Mike Farris’ original K2 team has now departed, leaving him on the mountain with a group reconstituted from several expeditions, he writes in a new post Saturday. They’re waiting for a suitable weather window to make an attempt on the mountain, which is several hundred feet shorter than Everest (or perhaps “less tall” we should say) but is much more technically difficult and unpredictable. That more than 70 climbers have died (including 11 last week) on K2 testifies to the severity of the challenge. That knowledge is even more sobering when you consider that on K2, there are not many wannabes, climbers who pay big bucks to have a guide usher them up to the top, as has become common on Everest. Generally speaking, those who have the guts to climb K2 have developed the mountaineering skills to make it seem feasible. When I interviewed Farris two years ago, I asked him the question that is probably most often put to high-altitude climbers. Why do it? His answer: “The British have an expression about the “rat in the belly” as a way to talk about why people climb. They say some people have a small rat that gets some food and is satisfied, while others have a rat that gets bigger and hungrier the more you feed it. When I am coming down from these trips I always think I’m never going to do it again. But after a while I start to remember the good experiences — which are hard to relay in words — and then there’s that rat in the belly, that challenge to try again. It looks suspiciously like addictive behavior, but I guess you can be obsessive about anything.” I think of that answer now, him sitting at the base of the mountain, waiting for another chance to climb. He’s been living there for most of the summer under trying conditions. He’s seen 11 people die, and still he’s waiting.  I don’t know if it’s heroic or foolish. But I know that I’m one of those people whose rat is more easily quieted, and I’m glad for it.

Local climber Farris making 2nd attempt on K2

Posted on August 6th, 2008 – 9:51 AM
By Chris Welsch

mfarrisk21.jpg

Farris has climbed in the Pakistani Himalayas several times: This photo is from a previous trip at K2.

Hamline associate biology professor Mike Farris has decided to stay behind at base camp on K2 as the rest of his six-climber team heads home.

“The calculus that went into this decision is both simple and complex. I want to explain my thinking so hopefully you aren’t convinced that I’m an utter idiot,” he wrote on his personal blog this morning. He goes on to say that he will only make the attempt under certain conditions. He said there is a group of competent climbers at base camp, and that his equipment is already set up at Camp 2: He’ll only have to carry food up the lower mountain. He said he’d only make a single attempt, assuming he is part of a group effort, then come home.

As for the series of accidents that led to the deaths of 11 climbers, Farris said it’s too soon to know what happened. “I know as much about the details of what happened as anyone does, and believe me, NOBODY knows just what happened yet.”

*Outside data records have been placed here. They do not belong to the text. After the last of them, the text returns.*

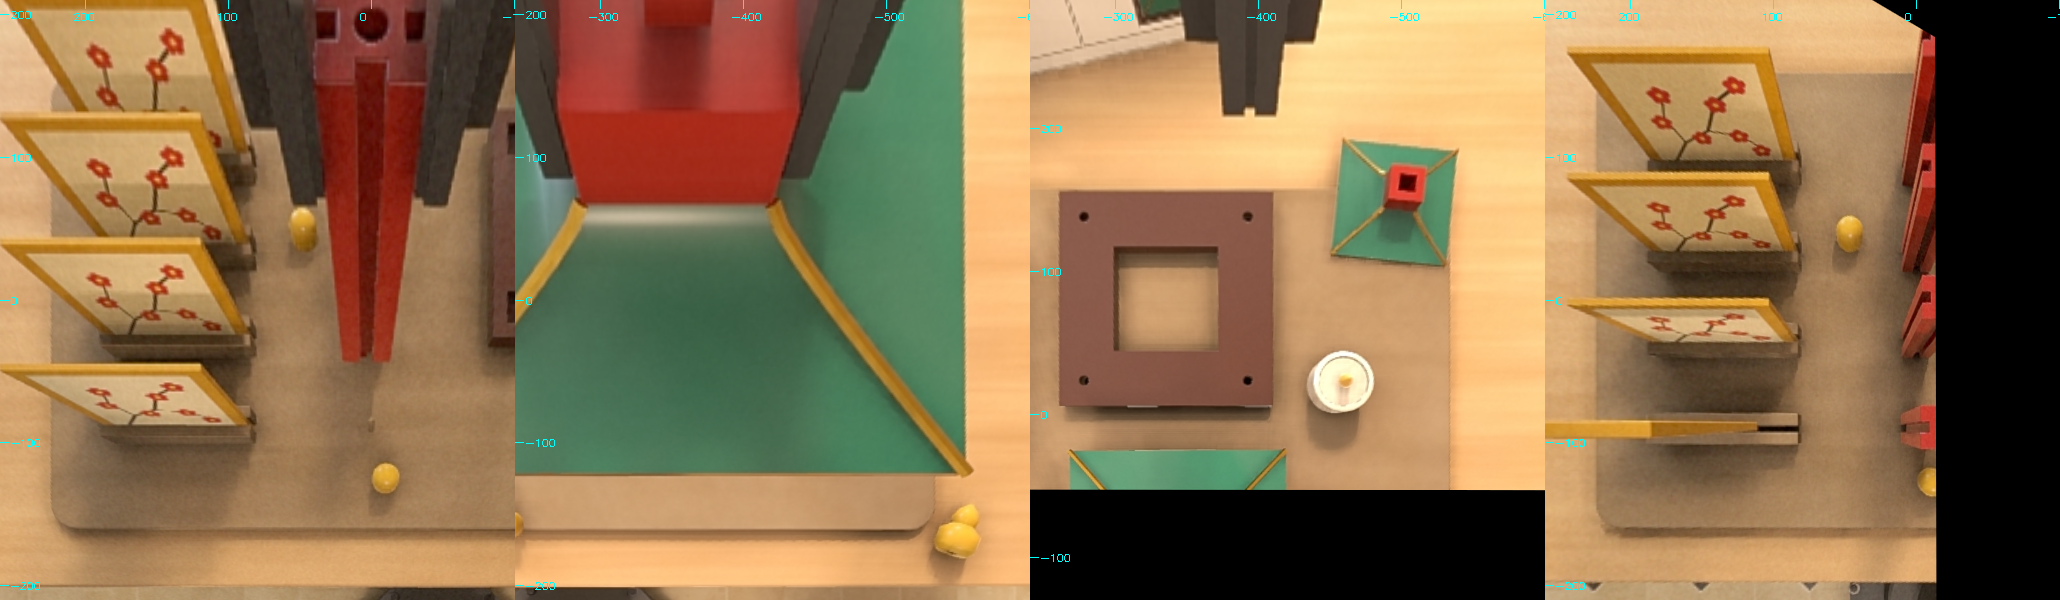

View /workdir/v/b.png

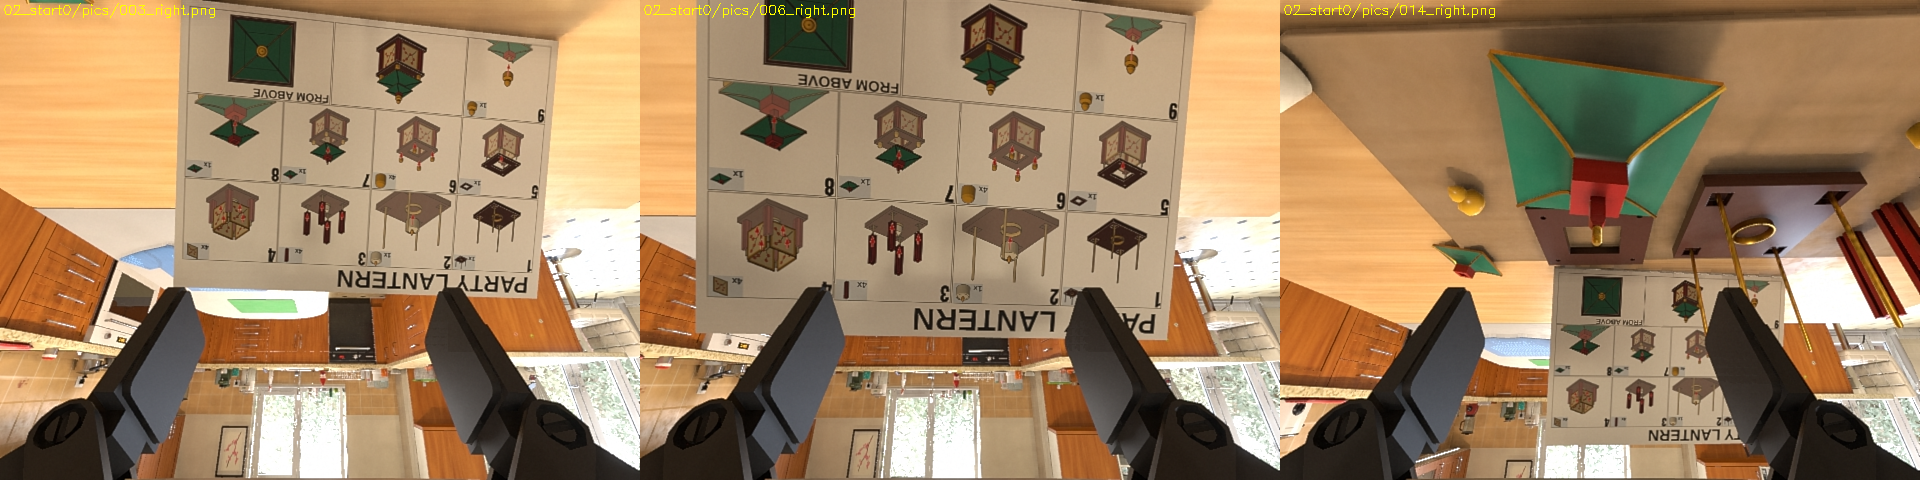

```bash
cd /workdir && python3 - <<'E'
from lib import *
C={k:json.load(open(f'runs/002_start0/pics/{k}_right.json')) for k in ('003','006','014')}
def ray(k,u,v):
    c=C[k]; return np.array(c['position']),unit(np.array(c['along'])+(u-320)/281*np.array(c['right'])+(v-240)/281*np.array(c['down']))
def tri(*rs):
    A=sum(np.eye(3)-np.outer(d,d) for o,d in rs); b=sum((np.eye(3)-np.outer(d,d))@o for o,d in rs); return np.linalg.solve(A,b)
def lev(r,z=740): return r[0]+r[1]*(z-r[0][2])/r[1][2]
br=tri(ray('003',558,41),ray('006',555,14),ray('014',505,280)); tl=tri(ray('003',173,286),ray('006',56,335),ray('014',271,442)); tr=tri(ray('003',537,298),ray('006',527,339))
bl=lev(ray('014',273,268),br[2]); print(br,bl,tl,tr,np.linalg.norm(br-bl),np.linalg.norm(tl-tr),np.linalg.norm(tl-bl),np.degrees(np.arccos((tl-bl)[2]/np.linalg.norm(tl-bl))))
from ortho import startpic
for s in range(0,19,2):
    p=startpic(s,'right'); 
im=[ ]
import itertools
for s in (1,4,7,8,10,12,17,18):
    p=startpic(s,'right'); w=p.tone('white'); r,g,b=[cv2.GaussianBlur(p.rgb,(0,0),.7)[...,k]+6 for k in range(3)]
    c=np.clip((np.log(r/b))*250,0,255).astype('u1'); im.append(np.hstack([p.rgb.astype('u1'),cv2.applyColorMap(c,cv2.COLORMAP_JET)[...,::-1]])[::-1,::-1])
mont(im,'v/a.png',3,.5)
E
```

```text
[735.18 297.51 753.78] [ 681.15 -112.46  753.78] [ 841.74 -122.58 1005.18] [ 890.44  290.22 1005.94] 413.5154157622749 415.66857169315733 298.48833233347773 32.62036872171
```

The title of his blog entry was “Back to the Dragon’s Lair.” “The title refers to the scene near the end of the Hobbit where Bilbo creeps into the dragon’s lair and steals a gold cup while the dragon sleeps,” Farris writes. “Ascending K2 involves stealth and intelligence, not a massive military style attack. My goal is to see if the dragon is asleep, then maybe, just maybe, steal a trinket and escape.”